Siccome la prudenza non è mai troppa, Schlein ha stabilito che comunque anticipare il congresso a dopo le regionali può essere utile. La segretaria del Partito democratico, infatti, è convinta di vincere in tutte le regioni, eccezion fatta per Veneto e Valle D’Aosta. A quel punto, forte del risultato elettorale ottenuto convocherebbe il congresso per farsi riconfermare alla guida del Pd. In questo modo – è il ragionamento che fanno i suoi fedelissimi – anche in caso di sconfitta alle elezioni politiche, nessuno potrebbe chiedere a una segretaria eletta da poco di togliere il disturbo.
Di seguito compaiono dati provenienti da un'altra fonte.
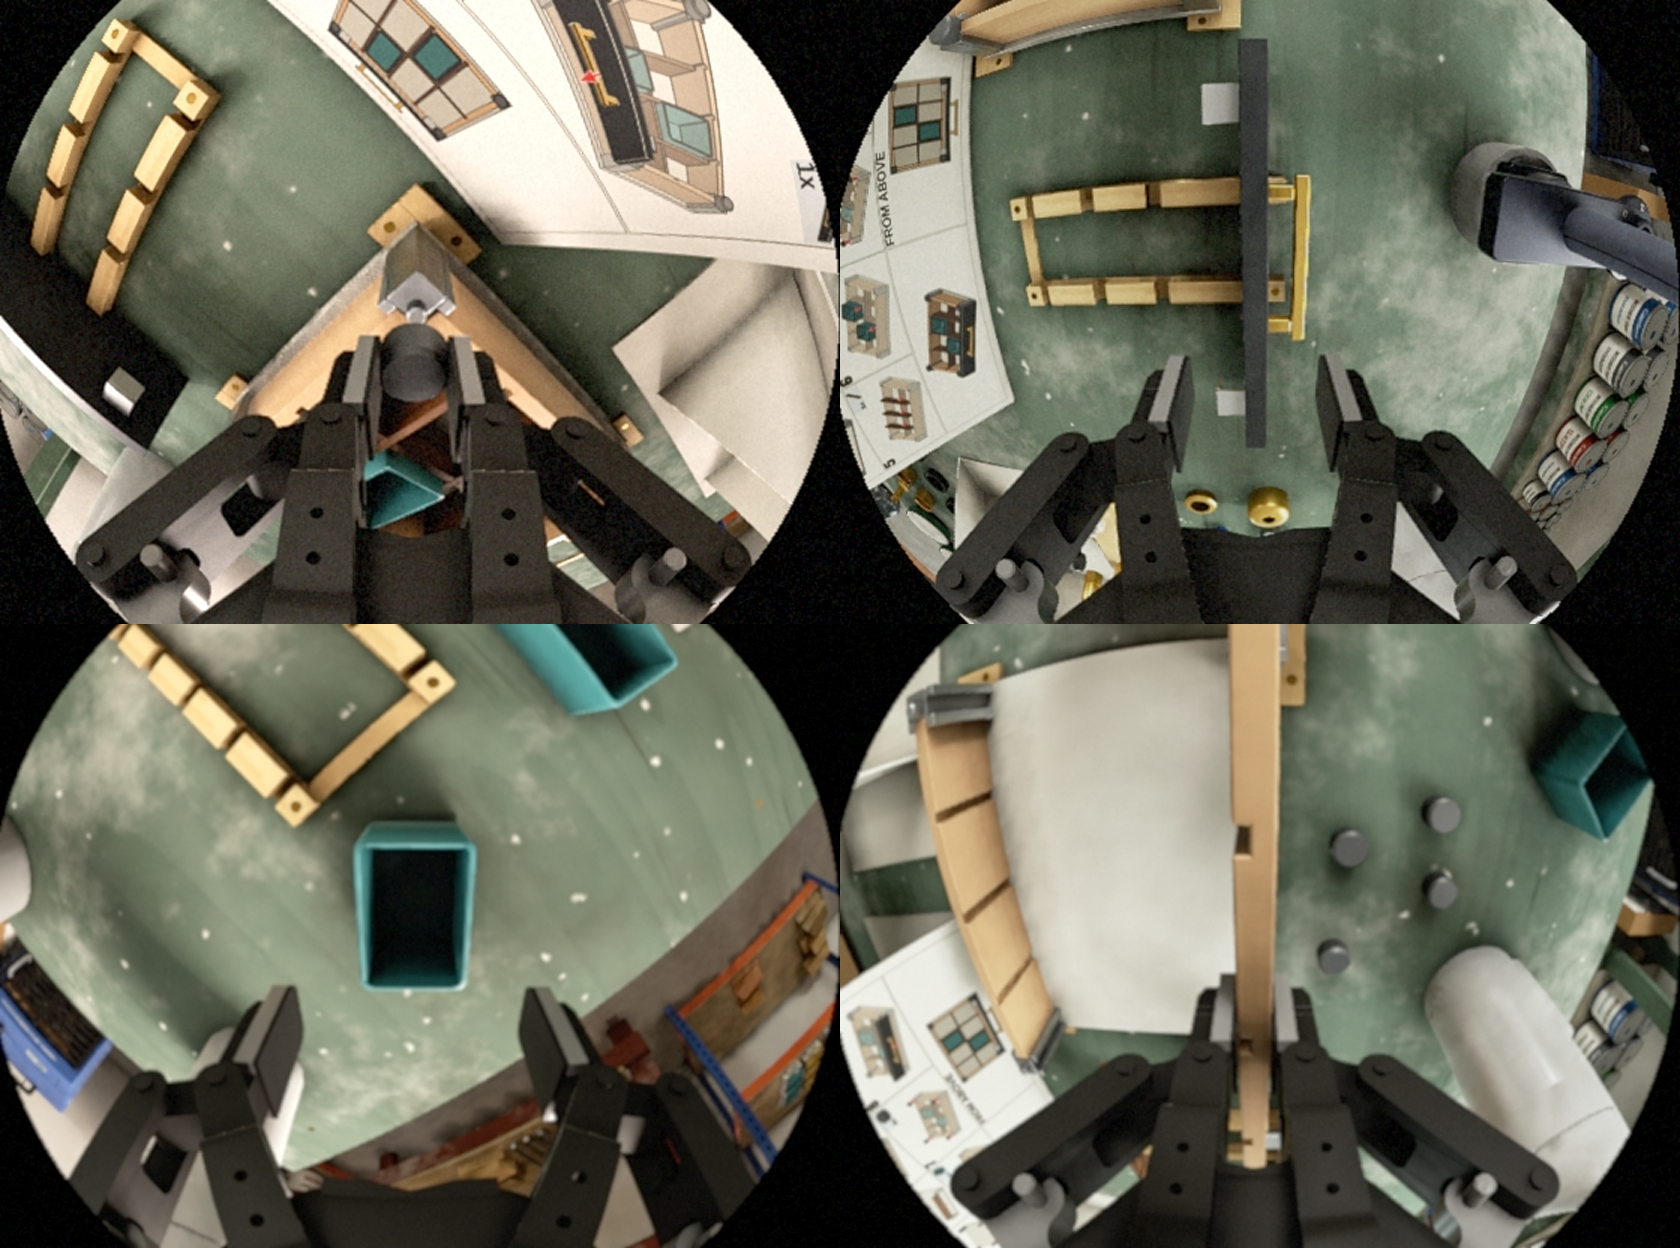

Così Schlein continuerebbe a stare in partita e a giocare un ruolo da protagonista anche nella prossima elezione del capo dello stato. 

Raccontano che ai piani alti del Movimento 5 stelle siano alquanto contrariati per il fatto che Schlein abbia rappresentato la soluzione della tormentata vicenda delle candidature per le regionali come un suo personale successo. Al M5s raccontano come per l’esito positivo di questa storia sia stato, al contrario, fondamentale il ruolo di Giuseppe Conte. In Toscana, dove è riuscito a portare i suoi dirigenti ed elettori, inizialmente contrari, ad appoggiare Eugenio Giani, quello stesso Giani, sottolineano con malizia, che Schlein prima avrebbe voluto far fuori. Spiegano come sia stata una svolta importante quella decisa da Conte su Matteo Ricci, che pure è indagato. Riferiscono dei contatti dell’ex premier con Antonio Decaro e sul ruolo giocato dal loro leader per facilitare l’ex sindaco di Bari e mettere all’angolo Michele Emiliano. E ricordano che il primo ad aprire le trattative con Vincenzo De Luca, quando ancora Schlein si rifiutava di prendere in mano la vicenda campana, è stato proprio Conte. Ma la segretaria del Pd è stata abile a intestarsi la maternità della soluzione del rebus delle candidature. Adesso però le manca un tassello: avere almeno un candidato suo (visto che gli attuali non lo sono) alle regionali che verranno. Dicono che abbia chiesto a Marta Bonafoni di correre nel Lazio, dove la presidenza di Rocca ha indebolito il centrodestra, ma che lei abbia spiegato alla leader di preferire un tranquillo seggio in Parlamento.